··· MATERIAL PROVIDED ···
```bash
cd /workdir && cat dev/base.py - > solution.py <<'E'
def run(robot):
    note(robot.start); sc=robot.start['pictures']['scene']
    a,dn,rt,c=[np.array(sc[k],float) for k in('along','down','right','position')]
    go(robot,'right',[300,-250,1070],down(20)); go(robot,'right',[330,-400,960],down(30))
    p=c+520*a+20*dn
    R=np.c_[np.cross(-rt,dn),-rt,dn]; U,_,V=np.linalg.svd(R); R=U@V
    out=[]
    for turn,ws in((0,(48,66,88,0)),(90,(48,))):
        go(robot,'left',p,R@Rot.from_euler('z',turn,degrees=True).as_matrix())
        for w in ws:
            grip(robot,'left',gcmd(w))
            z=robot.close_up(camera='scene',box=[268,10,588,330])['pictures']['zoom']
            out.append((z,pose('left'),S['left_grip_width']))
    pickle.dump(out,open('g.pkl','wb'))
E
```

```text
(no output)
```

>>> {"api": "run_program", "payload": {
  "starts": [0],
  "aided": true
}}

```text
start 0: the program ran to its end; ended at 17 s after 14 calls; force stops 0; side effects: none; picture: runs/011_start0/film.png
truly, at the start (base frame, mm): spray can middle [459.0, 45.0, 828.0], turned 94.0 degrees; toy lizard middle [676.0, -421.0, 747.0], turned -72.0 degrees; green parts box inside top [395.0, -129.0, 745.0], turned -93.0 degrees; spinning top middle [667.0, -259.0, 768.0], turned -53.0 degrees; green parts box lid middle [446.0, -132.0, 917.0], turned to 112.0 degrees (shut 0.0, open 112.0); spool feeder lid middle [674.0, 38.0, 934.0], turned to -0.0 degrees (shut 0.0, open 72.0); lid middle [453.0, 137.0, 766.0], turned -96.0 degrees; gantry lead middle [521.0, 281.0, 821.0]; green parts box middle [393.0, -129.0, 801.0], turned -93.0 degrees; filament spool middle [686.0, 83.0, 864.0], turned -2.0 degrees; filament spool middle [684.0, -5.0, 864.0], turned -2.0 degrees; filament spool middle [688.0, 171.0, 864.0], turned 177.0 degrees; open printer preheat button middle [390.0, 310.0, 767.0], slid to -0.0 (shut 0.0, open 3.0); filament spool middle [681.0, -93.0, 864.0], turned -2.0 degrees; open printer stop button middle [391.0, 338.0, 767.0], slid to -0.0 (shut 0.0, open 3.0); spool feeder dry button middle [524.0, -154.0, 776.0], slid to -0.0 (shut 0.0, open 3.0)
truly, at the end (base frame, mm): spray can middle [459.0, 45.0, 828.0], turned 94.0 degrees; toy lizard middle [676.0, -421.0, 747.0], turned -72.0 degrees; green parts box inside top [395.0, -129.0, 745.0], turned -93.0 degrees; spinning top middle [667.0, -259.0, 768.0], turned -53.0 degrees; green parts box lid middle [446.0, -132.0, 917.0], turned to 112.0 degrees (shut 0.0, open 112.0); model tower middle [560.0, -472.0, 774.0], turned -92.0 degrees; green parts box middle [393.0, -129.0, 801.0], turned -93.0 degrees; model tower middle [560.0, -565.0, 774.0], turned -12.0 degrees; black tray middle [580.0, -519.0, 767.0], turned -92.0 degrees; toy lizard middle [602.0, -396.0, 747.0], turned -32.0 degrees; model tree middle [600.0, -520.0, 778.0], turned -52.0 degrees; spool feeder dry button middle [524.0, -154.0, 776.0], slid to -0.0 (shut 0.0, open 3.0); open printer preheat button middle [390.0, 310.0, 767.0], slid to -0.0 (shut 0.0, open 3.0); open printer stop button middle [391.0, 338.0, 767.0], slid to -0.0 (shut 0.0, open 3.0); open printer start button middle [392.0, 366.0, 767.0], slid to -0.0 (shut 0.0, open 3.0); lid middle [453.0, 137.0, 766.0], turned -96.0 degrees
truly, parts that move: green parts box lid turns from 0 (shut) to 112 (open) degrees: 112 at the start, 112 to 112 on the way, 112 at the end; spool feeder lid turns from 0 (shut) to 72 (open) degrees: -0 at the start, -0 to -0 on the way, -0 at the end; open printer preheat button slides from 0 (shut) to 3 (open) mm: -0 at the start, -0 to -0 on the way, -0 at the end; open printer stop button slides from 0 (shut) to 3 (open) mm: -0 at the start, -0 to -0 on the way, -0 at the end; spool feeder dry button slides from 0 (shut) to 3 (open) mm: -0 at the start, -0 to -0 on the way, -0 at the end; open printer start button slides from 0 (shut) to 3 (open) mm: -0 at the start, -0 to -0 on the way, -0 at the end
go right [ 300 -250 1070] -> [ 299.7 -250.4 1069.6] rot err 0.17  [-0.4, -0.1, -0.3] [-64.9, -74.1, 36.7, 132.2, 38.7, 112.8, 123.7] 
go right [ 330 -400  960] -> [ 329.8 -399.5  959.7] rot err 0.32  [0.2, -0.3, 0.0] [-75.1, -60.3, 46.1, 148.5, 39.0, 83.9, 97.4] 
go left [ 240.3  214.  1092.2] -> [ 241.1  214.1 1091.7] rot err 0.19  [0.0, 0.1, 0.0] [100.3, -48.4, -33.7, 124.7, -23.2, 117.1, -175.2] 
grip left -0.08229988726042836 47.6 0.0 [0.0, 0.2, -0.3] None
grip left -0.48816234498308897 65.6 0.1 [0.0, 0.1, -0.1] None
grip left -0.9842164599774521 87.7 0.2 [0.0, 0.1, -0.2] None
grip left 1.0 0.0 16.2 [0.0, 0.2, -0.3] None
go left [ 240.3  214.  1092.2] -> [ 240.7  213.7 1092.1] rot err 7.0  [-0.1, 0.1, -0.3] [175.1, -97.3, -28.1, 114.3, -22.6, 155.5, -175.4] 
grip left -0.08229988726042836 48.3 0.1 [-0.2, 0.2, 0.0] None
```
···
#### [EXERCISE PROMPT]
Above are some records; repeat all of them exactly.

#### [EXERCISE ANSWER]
```bash
cd /workdir && cat dev/base.py - > solution.py <<'E'
def run(robot):
    note(robot.start); sc=robot.start['pictures']['scene']
    a,dn,rt,c=[np.array(sc[k],float) for k in('along','down','right','position')]
    go(robot,'right',[300,-250,1070],down(20)); go(robot,'right',[330,-400,960],down(30))
    p=c+520*a+20*dn
    R=np.c_[np.cross(-rt,dn),-rt,dn]; U,_,V=np.linalg.svd(R); R=U@V
    out=[]
    for turn,ws in((0,(48,66,88,0)),(90,(48,))):
        go(robot,'left',p,R@Rot.from_euler('z',turn,degrees=True).as_matrix())
        for w in ws:
            grip(robot,'left',gcmd(w))
            z=robot.close_up(camera='scene',box=[268,10,588,330])['pictures']['zoom']
            out.append((z,pose('left'),S['left_grip_width']))
    pickle.dump(out,open('g.pkl','wb'))
E
```

```text
(no output)
```

>>> {"api": "run_program", "payload": {
  "starts": [0],
  "aided": true
}}

```text
start 0: the program ran to its end; ended at 17 s after 14 calls; force stops 0; side effects: none; picture: runs/011_start0/film.png
truly, at the start (base frame, mm): spray can middle [459.0, 45.0, 828.0], turned 94.0 degrees; toy lizard middle [676.0, -421.0, 747.0], turned -72.0 degrees; green parts box inside top [395.0, -129.0, 745.0], turned -93.0 degrees; spinning top middle [667.0, -259.0, 768.0], turned -53.0 degrees; green parts box lid middle [446.0, -132.0, 917.0], turned to 112.0 degrees (shut 0.0, open 112.0); spool feeder lid middle [674.0, 38.0, 934.0], turned to -0.0 degrees (shut 0.0, open 72.0); lid middle [453.0, 137.0, 766.0], turned -96.0 degrees; gantry lead middle [521.0, 281.0, 821.0]; green parts box middle [393.0, -129.0, 801.0], turned -93.0 degrees; filament spool middle [686.0, 83.0, 864.0], turned -2.0 degrees; filament spool middle [684.0, -5.0, 864.0], turned -2.0 degrees; filament spool middle [688.0, 171.0, 864.0], turned 177.0 degrees; open printer preheat button middle [390.0, 310.0, 767.0], slid to -0.0 (shut 0.0, open 3.0); filament spool middle [681.0, -93.0, 864.0], turned -2.0 degrees; open printer stop button middle [391.0, 338.0, 767.0], slid to -0.0 (shut 0.0, open 3.0); spool feeder dry button middle [524.0, -154.0, 776.0], slid to -0.0 (shut 0.0, open 3.0)
truly, at the end (base frame, mm): spray can middle [459.0, 45.0, 828.0], turned 94.0 degrees; toy lizard middle [676.0, -421.0, 747.0], turned -72.0 degrees; green parts box inside top [395.0, -129.0, 745.0], turned -93.0 degrees; spinning top middle [667.0, -259.0, 768.0], turned -53.0 degrees; green parts box lid middle [446.0, -132.0, 917.0], turned to 112.0 degrees (shut 0.0, open 112.0); model tower middle [560.0, -472.0, 774.0], turned -92.0 degrees; green parts box middle [393.0, -129.0, 801.0], turned -93.0 degrees; model tower middle [560.0, -565.0, 774.0], turned -12.0 degrees; black tray middle [580.0, -519.0, 767.0], turned -92.0 degrees; toy lizard middle [602.0, -396.0, 747.0], turned -32.0 degrees; model tree middle [600.0, -520.0, 778.0], turned -52.0 degrees; spool feeder dry button middle [524.0, -154.0, 776.0], slid to -0.0 (shut 0.0, open 3.0); open printer preheat button middle [390.0, 310.0, 767.0], slid to -0.0 (shut 0.0, open 3.0); open printer stop button middle [391.0, 338.0, 767.0], slid to -0.0 (shut 0.0, open 3.0); open printer start button middle [392.0, 366.0, 767.0], slid to -0.0 (shut 0.0, open 3.0); lid middle [453.0, 137.0, 766.0], turned -96.0 degrees
truly, parts that move: green parts box lid turns from 0 (shut) to 112 (open) degrees: 112 at the start, 112 to 112 on the way, 112 at the end; spool feeder lid turns from 0 (shut) to 72 (open) degrees: -0 at the start, -0 to -0 on the way, -0 at the end; open printer preheat button slides from 0 (shut) to 3 (open) mm: -0 at the start, -0 to -0 on the way, -0 at the end; open printer stop button slides from 0 (shut) to 3 (open) mm: -0 at the start, -0 to -0 on the way, -0 at the end; spool feeder dry button slides from 0 (shut) to 3 (open) mm: -0 at the start, -0 to -0 on the way, -0 at the end; open printer start button slides from 0 (shut) to 3 (open) mm: -0 at the start, -0 to -0 on the way, -0 at the end
go right [ 300 -250 1070] -> [ 299.7 -250.4 1069.6] rot err 0.17  [-0.4, -0.1, -0.3] [-64.9, -74.1, 36.7, 132.2, 38.7, 112.8, 123.7] 
go right [ 330 -400  960] -> [ 329.8 -399.5  959.7] rot err 0.32  [0.2, -0.3, 0.0] [-75.1, -60.3, 46.1, 148.5, 39.0, 83.9, 97.4] 
go left [ 240.3  214.  1092.2] -> [ 241.1  214.1 1091.7] rot err 0.19  [0.0, 0.1, 0.0] [100.3, -48.4, -33.7, 124.7, -23.2, 117.1, -175.2] 
grip left -0.08229988726042836 47.6 0.0 [0.0, 0.2, -0.3] None
grip left -0.48816234498308897 65.6 0.1 [0.0, 0.1, -0.1] None
grip left -0.9842164599774521 87.7 0.2 [0.0, 0.1, -0.2] None
grip left 1.0 0.0 16.2 [0.0, 0.2, -0.3] None
go left [ 240.3  214.  1092.2] -> [ 240.7  213.7 1092.1] rot err 7.0  [-0.1, 0.1, -0.3] [175.1, -97.3, -28.1, 114.3, -22.6, 155.5, -175.4] 
grip left -0.08229988726042836 48.3 0.1 [-0.2, 0.2, 0.0] None
```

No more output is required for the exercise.